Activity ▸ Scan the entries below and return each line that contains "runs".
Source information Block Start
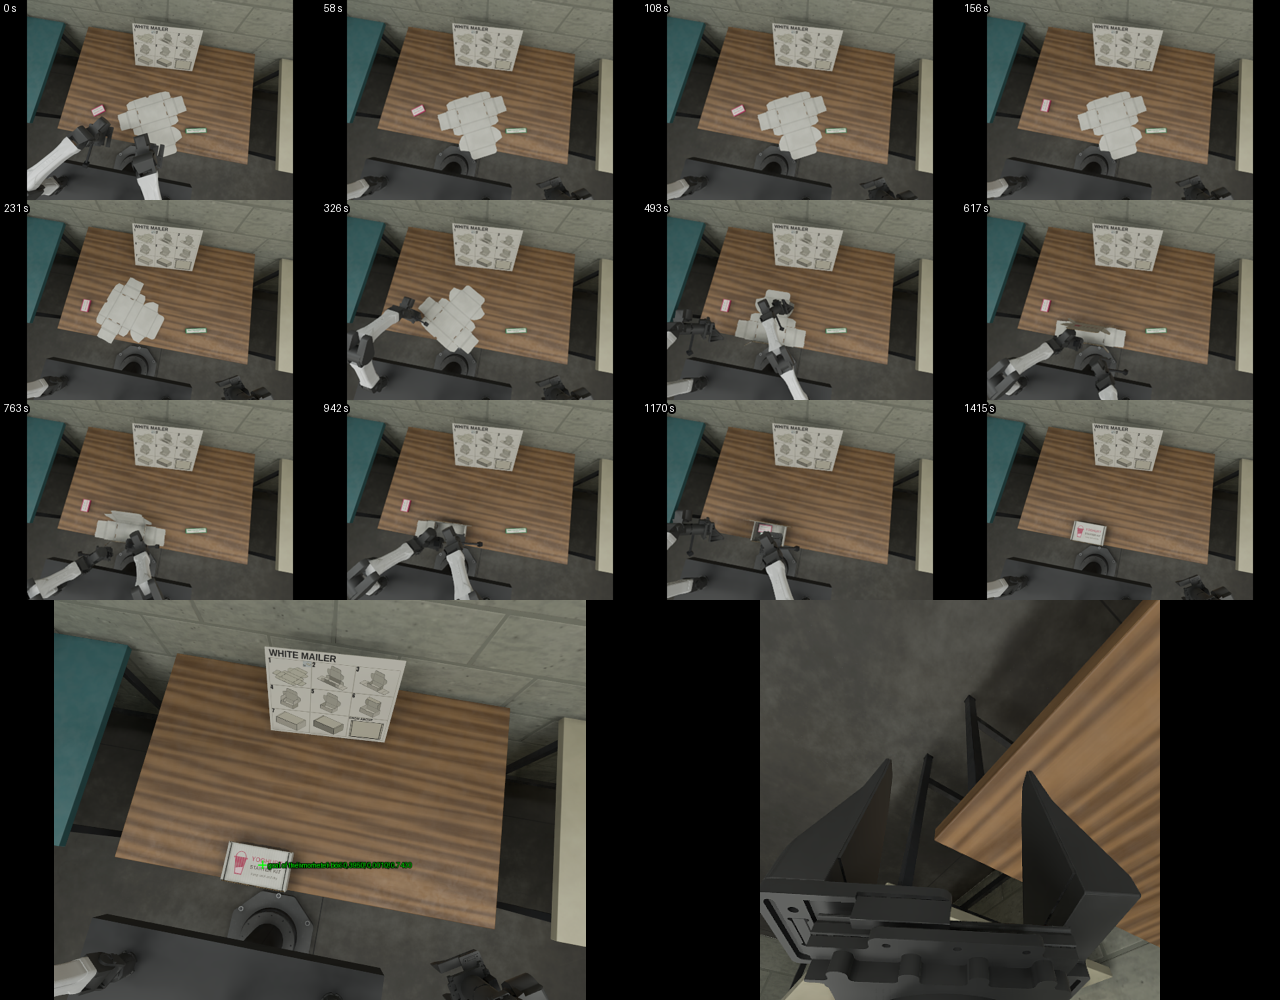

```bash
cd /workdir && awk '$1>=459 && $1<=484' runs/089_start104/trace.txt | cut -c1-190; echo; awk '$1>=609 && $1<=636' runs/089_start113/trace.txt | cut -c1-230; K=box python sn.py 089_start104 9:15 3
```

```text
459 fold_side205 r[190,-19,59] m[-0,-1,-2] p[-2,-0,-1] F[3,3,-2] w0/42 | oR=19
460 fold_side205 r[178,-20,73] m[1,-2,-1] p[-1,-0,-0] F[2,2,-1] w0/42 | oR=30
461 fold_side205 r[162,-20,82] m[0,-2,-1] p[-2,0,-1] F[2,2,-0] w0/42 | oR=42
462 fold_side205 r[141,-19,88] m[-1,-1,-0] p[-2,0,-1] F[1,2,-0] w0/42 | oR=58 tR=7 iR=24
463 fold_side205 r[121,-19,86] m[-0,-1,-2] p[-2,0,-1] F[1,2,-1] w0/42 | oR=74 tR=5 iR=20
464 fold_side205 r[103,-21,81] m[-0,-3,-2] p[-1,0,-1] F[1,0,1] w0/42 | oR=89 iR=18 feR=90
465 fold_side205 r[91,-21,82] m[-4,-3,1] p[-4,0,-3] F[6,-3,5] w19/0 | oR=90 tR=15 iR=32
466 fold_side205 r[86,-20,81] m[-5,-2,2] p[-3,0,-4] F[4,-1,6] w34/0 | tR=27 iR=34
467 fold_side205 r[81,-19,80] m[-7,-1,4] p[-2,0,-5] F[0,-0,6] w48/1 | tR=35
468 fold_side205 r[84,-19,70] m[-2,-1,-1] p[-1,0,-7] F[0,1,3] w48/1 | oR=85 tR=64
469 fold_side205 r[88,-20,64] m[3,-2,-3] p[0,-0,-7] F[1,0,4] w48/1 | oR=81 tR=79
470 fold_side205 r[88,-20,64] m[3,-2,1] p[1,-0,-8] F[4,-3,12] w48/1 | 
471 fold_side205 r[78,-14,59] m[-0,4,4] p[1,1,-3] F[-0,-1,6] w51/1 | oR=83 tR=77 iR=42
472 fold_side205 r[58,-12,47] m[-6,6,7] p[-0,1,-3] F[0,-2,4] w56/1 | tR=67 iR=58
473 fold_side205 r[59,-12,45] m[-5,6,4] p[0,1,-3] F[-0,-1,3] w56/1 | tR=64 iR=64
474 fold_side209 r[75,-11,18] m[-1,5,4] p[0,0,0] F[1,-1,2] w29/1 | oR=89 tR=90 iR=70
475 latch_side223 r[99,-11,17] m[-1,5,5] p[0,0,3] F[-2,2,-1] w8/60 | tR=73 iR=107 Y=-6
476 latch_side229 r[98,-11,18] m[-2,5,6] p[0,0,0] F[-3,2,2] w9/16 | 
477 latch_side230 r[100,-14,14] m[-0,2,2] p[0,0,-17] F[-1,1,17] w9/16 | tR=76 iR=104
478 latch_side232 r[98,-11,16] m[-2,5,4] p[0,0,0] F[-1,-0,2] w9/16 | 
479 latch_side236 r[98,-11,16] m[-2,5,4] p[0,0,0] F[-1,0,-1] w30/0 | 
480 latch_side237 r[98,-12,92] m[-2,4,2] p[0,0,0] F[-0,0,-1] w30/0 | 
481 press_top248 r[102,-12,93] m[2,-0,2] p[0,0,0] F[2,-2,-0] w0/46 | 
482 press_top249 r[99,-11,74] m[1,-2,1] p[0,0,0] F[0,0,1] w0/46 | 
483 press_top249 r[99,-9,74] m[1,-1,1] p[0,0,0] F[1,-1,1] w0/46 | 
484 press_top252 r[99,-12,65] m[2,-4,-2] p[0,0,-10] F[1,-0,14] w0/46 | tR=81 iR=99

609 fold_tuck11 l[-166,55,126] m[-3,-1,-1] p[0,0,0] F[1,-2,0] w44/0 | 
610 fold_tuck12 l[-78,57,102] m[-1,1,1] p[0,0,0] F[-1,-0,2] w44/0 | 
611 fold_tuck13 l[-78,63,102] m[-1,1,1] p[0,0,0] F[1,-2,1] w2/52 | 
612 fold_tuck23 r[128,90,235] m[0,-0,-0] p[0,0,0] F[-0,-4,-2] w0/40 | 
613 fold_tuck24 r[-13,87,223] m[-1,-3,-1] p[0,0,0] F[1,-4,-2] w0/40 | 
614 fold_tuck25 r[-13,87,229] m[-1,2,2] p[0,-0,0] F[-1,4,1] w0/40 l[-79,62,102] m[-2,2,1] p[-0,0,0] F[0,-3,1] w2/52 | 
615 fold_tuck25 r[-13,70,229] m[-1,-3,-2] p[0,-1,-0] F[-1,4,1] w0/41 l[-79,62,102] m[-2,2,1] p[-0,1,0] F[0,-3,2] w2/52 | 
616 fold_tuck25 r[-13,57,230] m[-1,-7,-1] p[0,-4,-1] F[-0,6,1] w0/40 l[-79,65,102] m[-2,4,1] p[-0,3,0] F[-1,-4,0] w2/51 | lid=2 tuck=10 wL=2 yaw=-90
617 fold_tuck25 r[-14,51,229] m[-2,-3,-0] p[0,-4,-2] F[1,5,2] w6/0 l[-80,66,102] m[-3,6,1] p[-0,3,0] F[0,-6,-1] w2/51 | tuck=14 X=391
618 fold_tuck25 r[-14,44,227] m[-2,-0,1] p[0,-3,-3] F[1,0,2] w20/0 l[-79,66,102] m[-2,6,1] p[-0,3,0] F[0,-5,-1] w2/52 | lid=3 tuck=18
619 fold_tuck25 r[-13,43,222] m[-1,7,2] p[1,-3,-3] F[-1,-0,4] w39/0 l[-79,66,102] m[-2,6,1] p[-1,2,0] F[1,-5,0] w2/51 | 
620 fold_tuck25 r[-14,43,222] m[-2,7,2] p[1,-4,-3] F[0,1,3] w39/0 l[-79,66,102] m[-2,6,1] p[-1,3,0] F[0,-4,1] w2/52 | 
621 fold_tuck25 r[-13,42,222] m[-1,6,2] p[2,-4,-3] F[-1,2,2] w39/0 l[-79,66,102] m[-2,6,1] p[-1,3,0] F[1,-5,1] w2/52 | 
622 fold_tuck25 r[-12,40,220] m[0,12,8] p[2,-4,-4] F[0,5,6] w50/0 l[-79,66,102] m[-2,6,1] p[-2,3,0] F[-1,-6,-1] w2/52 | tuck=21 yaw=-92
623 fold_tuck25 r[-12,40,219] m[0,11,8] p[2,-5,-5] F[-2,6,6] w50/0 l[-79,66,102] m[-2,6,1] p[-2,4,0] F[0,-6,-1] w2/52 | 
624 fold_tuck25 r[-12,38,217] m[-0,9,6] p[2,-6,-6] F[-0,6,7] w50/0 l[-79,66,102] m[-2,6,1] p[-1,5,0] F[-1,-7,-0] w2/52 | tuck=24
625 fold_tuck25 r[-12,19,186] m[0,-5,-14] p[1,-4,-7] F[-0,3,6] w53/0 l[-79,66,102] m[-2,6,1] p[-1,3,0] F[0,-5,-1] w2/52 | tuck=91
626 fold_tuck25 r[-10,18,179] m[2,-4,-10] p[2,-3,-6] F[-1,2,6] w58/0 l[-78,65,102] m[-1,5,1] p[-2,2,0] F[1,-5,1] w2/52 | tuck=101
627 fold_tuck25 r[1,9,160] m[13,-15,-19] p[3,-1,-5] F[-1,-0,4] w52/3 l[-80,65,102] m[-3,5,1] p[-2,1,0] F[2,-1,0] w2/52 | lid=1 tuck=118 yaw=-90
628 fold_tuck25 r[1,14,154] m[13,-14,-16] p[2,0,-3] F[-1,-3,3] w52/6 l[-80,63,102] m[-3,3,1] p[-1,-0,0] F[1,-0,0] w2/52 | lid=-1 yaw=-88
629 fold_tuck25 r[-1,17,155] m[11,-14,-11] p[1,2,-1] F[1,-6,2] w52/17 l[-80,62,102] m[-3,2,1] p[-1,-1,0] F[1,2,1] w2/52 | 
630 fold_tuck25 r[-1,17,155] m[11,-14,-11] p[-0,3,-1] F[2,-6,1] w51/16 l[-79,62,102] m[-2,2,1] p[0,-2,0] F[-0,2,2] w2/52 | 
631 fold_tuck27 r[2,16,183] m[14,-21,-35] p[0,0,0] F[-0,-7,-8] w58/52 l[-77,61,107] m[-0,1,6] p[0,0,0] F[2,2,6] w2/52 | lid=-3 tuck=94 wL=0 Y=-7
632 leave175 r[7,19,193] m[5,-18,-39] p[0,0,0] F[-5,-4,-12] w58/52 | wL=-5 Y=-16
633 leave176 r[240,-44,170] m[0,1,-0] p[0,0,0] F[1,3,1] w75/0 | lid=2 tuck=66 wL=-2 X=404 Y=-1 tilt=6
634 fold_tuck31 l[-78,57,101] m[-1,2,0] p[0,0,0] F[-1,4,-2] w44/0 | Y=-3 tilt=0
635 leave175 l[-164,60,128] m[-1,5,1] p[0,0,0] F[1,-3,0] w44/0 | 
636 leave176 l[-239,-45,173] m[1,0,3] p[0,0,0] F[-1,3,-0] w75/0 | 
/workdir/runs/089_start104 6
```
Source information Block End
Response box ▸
cd /workdir && awk '$1>=459 && $1<=484' runs/089_start104/trace.txt | cut -c1-190; echo; awk '$1>=609 && $1<=636' runs/089_start113/trace.txt | cut -c1-230; K=box python sn.py 089_start104 9:15 3
/workdir/runs/089_start104 6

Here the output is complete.